My fucking iPhone.Now, I’d like to start by saying that I can see why many people have such contempt toward the iPhone… it’s expensive, seemingly pointless to some people, and iPhone owners such as myself are often portrayed as royal douchebags that like to flaunt around their pricey gadgetry like it’s an extension of their cock. In fact, often times when I take it out to check the time or see if I received any calls I’m either told to put away my iPenis or ToolPhone. But you know what? FUCK ‘EM. This thing is damn useful.

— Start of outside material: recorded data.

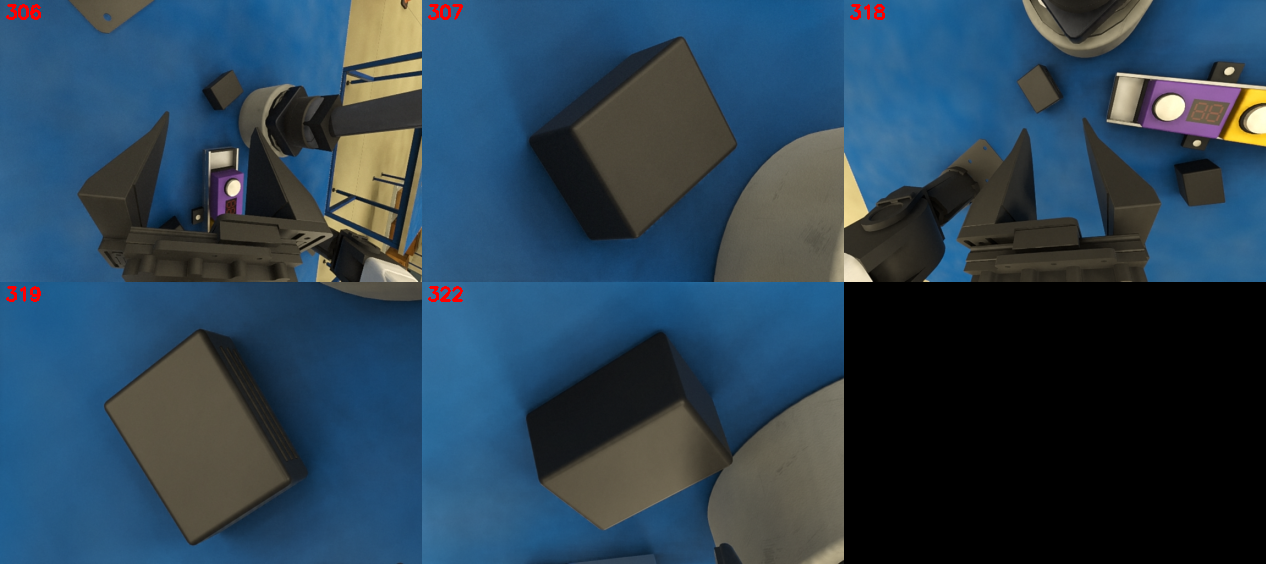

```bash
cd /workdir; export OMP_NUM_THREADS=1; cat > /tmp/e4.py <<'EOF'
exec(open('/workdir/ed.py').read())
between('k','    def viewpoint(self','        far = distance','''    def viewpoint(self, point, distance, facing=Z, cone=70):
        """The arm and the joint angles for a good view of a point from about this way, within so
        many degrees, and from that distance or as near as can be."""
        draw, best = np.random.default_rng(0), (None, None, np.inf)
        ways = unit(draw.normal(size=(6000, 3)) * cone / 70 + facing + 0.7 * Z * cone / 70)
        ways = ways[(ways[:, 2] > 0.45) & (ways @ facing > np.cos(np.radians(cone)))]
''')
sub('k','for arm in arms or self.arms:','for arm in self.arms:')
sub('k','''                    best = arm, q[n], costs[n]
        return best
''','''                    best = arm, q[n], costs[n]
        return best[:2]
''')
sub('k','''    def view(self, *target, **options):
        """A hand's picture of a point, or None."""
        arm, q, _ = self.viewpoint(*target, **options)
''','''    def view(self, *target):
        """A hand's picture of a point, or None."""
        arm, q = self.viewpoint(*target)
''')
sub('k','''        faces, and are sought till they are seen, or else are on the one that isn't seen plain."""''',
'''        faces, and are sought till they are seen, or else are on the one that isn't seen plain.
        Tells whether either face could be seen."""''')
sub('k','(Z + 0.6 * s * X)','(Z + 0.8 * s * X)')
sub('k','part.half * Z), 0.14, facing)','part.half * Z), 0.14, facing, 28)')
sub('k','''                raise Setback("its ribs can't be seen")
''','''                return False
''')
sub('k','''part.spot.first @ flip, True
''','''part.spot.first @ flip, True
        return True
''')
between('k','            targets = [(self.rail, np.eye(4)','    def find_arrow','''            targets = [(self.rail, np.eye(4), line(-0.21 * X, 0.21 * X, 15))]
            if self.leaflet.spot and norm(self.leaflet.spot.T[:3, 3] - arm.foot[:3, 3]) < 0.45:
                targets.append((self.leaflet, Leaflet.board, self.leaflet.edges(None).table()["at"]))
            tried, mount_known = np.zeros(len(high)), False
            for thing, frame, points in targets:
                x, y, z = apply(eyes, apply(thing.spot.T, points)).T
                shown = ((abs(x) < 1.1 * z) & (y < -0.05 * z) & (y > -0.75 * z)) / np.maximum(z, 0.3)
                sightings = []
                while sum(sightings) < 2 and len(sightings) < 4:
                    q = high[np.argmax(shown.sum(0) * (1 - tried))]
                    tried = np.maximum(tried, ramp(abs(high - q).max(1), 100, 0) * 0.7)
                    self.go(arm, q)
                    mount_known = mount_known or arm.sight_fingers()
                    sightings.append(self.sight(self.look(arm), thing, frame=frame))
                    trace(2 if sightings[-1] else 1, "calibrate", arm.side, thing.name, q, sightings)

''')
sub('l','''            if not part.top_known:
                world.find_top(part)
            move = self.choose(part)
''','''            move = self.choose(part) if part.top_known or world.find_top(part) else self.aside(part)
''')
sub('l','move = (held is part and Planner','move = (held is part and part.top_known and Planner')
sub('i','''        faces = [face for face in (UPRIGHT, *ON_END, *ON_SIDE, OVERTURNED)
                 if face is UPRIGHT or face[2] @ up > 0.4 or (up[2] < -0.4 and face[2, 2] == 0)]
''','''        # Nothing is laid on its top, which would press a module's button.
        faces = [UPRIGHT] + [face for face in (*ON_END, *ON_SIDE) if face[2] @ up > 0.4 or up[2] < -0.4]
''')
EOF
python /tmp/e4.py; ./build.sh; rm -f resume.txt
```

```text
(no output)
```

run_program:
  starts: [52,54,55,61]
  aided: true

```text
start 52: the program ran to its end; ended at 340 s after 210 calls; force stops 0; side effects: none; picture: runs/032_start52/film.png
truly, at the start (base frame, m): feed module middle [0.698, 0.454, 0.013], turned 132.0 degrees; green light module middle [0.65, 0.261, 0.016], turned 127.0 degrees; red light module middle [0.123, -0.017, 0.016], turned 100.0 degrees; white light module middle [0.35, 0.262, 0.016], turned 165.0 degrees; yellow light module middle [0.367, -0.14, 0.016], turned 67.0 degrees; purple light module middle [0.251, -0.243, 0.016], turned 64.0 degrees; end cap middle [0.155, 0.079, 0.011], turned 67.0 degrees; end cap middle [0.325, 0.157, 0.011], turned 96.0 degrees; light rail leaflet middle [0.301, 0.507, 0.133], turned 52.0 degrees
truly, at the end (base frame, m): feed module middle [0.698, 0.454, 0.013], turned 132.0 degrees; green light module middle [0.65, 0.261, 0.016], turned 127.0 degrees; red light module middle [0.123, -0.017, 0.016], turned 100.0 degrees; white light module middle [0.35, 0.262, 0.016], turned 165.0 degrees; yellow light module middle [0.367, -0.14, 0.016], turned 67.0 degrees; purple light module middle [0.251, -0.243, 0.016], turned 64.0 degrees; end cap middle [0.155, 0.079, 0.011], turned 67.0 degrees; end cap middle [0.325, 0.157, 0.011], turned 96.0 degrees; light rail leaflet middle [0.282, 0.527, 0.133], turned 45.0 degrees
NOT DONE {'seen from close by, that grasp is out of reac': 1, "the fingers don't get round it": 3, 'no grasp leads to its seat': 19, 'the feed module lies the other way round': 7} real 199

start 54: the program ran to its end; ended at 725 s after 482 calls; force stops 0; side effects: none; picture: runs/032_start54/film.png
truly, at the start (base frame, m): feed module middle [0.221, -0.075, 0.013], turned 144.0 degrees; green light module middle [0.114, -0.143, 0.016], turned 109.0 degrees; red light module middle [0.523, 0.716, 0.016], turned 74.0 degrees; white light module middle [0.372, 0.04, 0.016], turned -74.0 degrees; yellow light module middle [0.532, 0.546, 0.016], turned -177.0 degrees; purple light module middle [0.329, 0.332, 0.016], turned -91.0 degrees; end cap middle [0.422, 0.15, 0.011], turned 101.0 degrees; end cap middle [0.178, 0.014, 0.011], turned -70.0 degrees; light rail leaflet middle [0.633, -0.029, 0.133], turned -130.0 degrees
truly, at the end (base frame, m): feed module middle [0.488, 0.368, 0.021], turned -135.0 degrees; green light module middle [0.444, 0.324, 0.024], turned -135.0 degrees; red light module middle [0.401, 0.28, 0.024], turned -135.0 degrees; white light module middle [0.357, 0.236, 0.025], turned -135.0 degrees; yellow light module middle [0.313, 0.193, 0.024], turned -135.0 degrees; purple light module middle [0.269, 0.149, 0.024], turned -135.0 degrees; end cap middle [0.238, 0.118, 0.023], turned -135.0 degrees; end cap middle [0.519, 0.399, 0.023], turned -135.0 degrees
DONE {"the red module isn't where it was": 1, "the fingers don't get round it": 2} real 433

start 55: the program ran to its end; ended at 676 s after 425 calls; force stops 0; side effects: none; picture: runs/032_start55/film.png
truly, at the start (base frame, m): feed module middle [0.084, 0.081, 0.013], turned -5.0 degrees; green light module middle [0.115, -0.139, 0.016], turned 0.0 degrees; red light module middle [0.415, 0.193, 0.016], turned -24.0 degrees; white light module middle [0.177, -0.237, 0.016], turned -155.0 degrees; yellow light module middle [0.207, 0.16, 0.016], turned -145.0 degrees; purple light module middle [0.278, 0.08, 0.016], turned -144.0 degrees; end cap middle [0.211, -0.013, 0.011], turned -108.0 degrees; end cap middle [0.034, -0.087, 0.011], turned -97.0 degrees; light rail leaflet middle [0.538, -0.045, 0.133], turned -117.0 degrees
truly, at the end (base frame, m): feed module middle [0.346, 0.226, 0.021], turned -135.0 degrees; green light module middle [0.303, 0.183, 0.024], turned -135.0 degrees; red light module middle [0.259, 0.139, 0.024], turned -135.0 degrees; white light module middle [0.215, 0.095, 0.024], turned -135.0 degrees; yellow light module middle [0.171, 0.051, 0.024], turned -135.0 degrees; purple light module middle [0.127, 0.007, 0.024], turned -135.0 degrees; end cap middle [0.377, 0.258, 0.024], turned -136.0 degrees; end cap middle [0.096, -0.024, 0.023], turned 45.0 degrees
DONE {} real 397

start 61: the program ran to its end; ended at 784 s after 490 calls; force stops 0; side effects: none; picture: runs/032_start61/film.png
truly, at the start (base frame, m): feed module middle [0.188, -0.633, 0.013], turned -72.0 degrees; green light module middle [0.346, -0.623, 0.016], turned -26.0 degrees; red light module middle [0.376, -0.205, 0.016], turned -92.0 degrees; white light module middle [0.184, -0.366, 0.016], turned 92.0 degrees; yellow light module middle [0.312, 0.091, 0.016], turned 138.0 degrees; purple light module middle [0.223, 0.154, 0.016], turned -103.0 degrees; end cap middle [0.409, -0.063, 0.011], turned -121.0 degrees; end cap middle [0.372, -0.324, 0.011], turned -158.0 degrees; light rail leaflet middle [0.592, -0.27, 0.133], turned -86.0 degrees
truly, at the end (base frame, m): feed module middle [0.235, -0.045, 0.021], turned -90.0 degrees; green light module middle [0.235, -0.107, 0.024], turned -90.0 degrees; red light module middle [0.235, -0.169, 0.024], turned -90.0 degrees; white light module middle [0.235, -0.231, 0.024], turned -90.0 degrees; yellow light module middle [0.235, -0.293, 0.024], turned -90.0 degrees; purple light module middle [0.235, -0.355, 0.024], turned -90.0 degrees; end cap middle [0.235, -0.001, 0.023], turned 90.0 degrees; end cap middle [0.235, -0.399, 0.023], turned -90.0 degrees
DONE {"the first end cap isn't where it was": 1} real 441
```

For one, I suck at remembering dates. I just can’t do it. The part of my brain used to store that kind of information was long ago filled with more valuable knowledge, such as the lyrics to the Teenage Mutant Ninja Turtles theme song or which Stephen King novels contain Dark Tower references. So once I purchased a device that let me carry around a list of all the shit I needed to do in the coming weeks right in my pocket, life became much easier. “Well, other phones have calendars as well,” some dicks may say… yeah, well those are a pain in my ass to update. Which leads me to my second point:

The keyboard. It’s incredibly intuitive and easy to use after only a few minutes of use. And best of all it’s a hell of a lot faster to use than a cell phone keypad, which just plain sucks. Using the number keys to type anything is a pain in the ass and takes far more time and effort than any text message warrants. I have visions of my sister fervently typing across the digits of her cell for five goddamn minutes to send a one sentence message. I mean, shit, this is the reason why people bitch about text messages and just say to call if you want to talk. And sure I could get a clunky Blackberry, but then I may be inclined to connect the thing to my work’s Exchange server. Yeah, I really want to see work e-mails on the weekend. No thanks. Plus those keyboards have such tiny buttons you practically have to shape your fingers in an electric pencil sharpener so you don’t end up mashing multiple letters at once. I feel like fat Homer Simpson using those things. “We’re sorry, your fingers are too fat. Please punch the fuck out of the front of the cell phone to receive a dialing stick.”